Tourists have always visited Hamilton's tomb in the graveyard at Trinity Church in Lower Manhattan. But now, not only are more people paying their respects, but they're also looking for the graves of Hamilton's wife, sister-in-law, son and his buddy Hercules Mulligan. "Visitors also now leave flowers, stones, coins, notes, even a potted plant, at Hamilton's monument and on Eliza's stone just in front of it," said Trinity spokeswoman Lynn Goswick.

The show's star and creator, Lin-Manuel Miranda, wrote part of "Hamilton" at the Morris-Jumel Mansion in Manhattan's Washington Heights. The mansion's executive director Carol Ward estimates that half of their visitors now come because of the show. "We've been riding the wave," Ward said. "The show has gotten people interested in history in a completely new, fresh way."

The Morris-Jumel Mansion is known for a dinner party hosted there by President George Washington for his cabinet, attended by Hamilton, John Adams and Thomas Jefferson. (A different dinner party depicted in the show's song "The Room Where It Happens" took place at Jefferson's residence, now marked with a plaque at 57 Maiden Lane in Lower Manhattan.) But the mansion has a Burr connection too: Burr married the rich widow who owned the house. She later divorced Burr, and her lawyer was Hamilton's son.

A truly obscure spot on the Hamilton trail is a well where a woman's body was found in 1800, located in Manhattan's SoHo neighborhood. Hamilton and Burr defended the woman's lover against a murder charge, and while the well isn't mentioned in the musical, the trial is referenced in one song. That was enough to send Bearce and her friends looking for the well, now located inside the COS clothing store on Spring Street.

"We were in pursuit of that well," said Bearce.

Other pilgrimage sites include Hamilton statues in Central Park and at Columbia University. A sign outside 82 Jane St. in Greenwich Village marks the site where Hamilton was taken to die after the duel left him mortally wounded.

Some destinations are advertising in the Broadway Playbill for "Hamilton," including the Caribbean island of Nevis, where Hamilton was born, and the Museum of American Finance on Wall Street, where Hamilton founded the Bank of New York. The museum has an Alexander Hamilton Room.

The Alexander Hamilton Awareness Society (AHA) has been holding Hamilton celebrations since 2012, but bigger turnouts are expected this year for AHA's Celebrate Hamilton programs. Events scheduled for July include the "Young Immigrant Hamilton Tour," July 7-8, in Elizabeth, New Jersey, where Hamilton attended prep school, and a July 7 talk about Hamilton as "Spymaster," focusing on his espionage work, at Fraunces Tavern in Lower Manhattan.
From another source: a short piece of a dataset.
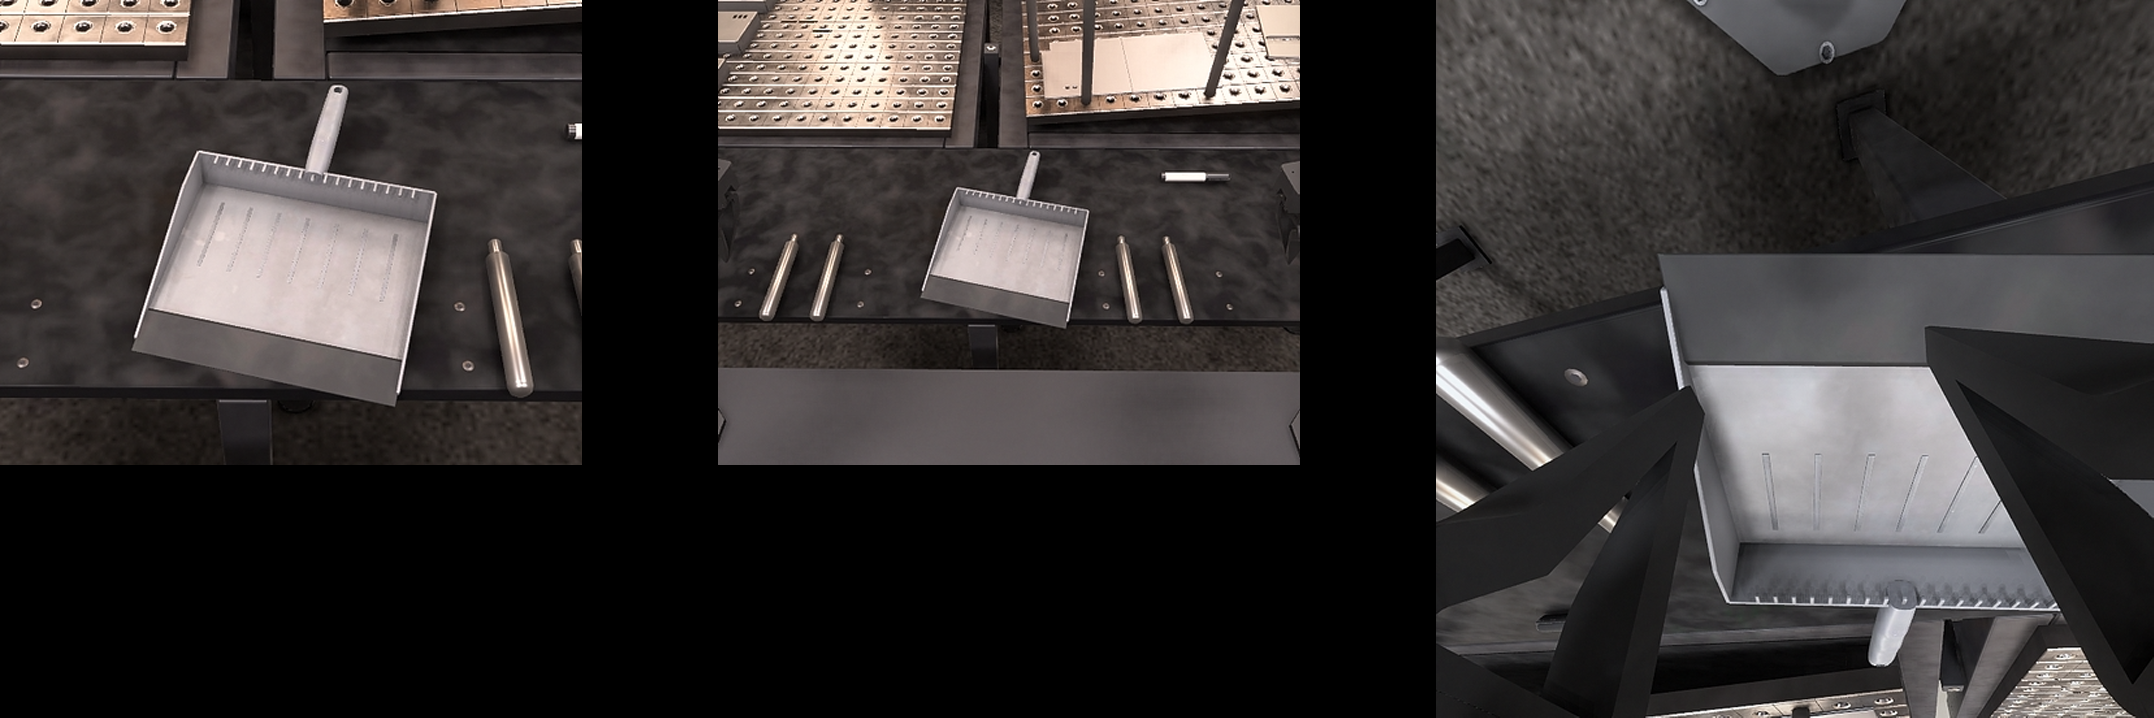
The New-York Historical Society launches "Summer of Hamilton" July 4 with a variety of programs plus artifacts like the pamphlet admitting Hamilton's affair with Maria Reynolds. Hamilton items already on display at the society include a pair of statues depicting him and Burr facing off in the duel, along with replicas of their pistols.

The "I Love NY" tourism campaign is pitching sites from a "Path Through History" trail using lyrics from the show. For example, as Washington's "right-hand man," Hamilton was a guest at the Van Wyck Homestead in Fishkill, New York. Eliza's sister Angelica sings she's "always by your side" at Eliza's wedding to Hamilton at the Schuyler Mansion in Albany. And at the Dutchess County Courthouse in Poughkeepsie, Hamilton argued for ratification of the Constitution, as in, "We're making history."